On Friday 24 February 2006 23:59, Jon Pruente wrote:
On 2/22/06, Luke-Jr luke@dashjr.org wrote:
On Wednesday 22 February 2006 08:16, Jon Pruente wrote:
On 2/21/06, Luke-Jr luke@dashjr.org wrote:
eh, what happened to procmail? still works here...
It'll still work whereever it gets installed and configured.
Which happens in one place: your mail server.
Which assumes tht I have or even want to run a mail server. Or any local server on my house.
A computer's purpose is to serve humans. A private network server isn't too much different than a private local service (such as X and KDE), except for technical implementations.
And therein lie some of the headaches. http://www.applefritter.com/node/10053
That presumes you need a UPS. If it's a private server, you don't.
Unless I do something very stupid to my server, I can always surf over to dashjr.org and login to get my mail.
Or something bad happens to your hardware, as in the thread on my UPS above.
An additional mail server isn't going to make that any more likely than it would otherwise be.
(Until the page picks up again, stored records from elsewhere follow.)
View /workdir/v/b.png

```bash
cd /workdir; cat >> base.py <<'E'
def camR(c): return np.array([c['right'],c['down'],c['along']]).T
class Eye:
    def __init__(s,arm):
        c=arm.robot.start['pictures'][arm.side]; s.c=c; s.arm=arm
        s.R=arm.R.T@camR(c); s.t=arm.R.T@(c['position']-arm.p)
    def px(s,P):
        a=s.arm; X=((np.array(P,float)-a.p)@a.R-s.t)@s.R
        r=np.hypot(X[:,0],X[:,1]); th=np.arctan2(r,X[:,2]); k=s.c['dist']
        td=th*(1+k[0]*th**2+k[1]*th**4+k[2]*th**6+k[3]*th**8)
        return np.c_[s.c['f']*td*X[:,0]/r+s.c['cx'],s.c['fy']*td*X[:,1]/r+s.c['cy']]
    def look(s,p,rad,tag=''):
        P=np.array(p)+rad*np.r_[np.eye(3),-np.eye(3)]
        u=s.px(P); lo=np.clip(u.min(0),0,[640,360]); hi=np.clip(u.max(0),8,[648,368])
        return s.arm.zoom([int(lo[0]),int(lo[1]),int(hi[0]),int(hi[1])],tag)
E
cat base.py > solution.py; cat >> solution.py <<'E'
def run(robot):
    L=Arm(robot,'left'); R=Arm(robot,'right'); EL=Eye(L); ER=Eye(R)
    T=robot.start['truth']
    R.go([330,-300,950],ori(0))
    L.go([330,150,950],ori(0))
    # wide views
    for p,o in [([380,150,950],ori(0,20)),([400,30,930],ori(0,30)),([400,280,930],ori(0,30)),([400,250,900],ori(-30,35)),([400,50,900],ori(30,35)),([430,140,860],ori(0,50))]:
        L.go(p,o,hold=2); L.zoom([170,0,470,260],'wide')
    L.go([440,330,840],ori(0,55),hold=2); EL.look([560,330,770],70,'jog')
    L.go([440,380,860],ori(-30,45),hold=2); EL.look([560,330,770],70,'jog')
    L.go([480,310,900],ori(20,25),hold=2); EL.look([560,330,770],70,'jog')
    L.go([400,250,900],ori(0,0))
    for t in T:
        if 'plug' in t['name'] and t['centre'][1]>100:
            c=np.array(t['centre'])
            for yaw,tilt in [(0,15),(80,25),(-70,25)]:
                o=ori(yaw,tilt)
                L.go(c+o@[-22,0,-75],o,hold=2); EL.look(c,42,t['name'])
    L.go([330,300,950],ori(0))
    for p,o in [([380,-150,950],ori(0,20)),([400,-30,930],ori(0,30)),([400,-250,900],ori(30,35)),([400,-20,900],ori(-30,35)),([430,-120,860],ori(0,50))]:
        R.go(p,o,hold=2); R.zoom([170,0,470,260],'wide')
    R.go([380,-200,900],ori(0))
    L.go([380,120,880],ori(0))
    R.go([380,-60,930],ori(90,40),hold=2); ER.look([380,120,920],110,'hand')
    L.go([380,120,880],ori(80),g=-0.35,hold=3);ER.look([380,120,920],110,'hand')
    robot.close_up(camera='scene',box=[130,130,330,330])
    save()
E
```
Besides, it's not much more likely to happen with my hardware as it is to happen with Google's hardware. Sure, they'll have backups, but you should too. (Note: with this last statement, I am somewhat a hypocrite, since I have virtually no backups at this point due to their expense-- but they're still a *very* good idea)
Huh? What headaches? Unless you're even worse than I am with keeping free disk space...
Local space, server space, keeping one machine alive to be a server for any length of time. ;)
Sure, I'm assuming you already have a computer... No need for it to be a separate server box.
So once they get their act together I can get things sorted better.
emerge courier-imap
The main difference in our methods involve running a server. For 99.9% of people, that isn't even an option.
For 99.9% of people, they are indeed limited to using what others provide. That's no reason the 0.1% of us who aren't limited as such shouldn't use our talents.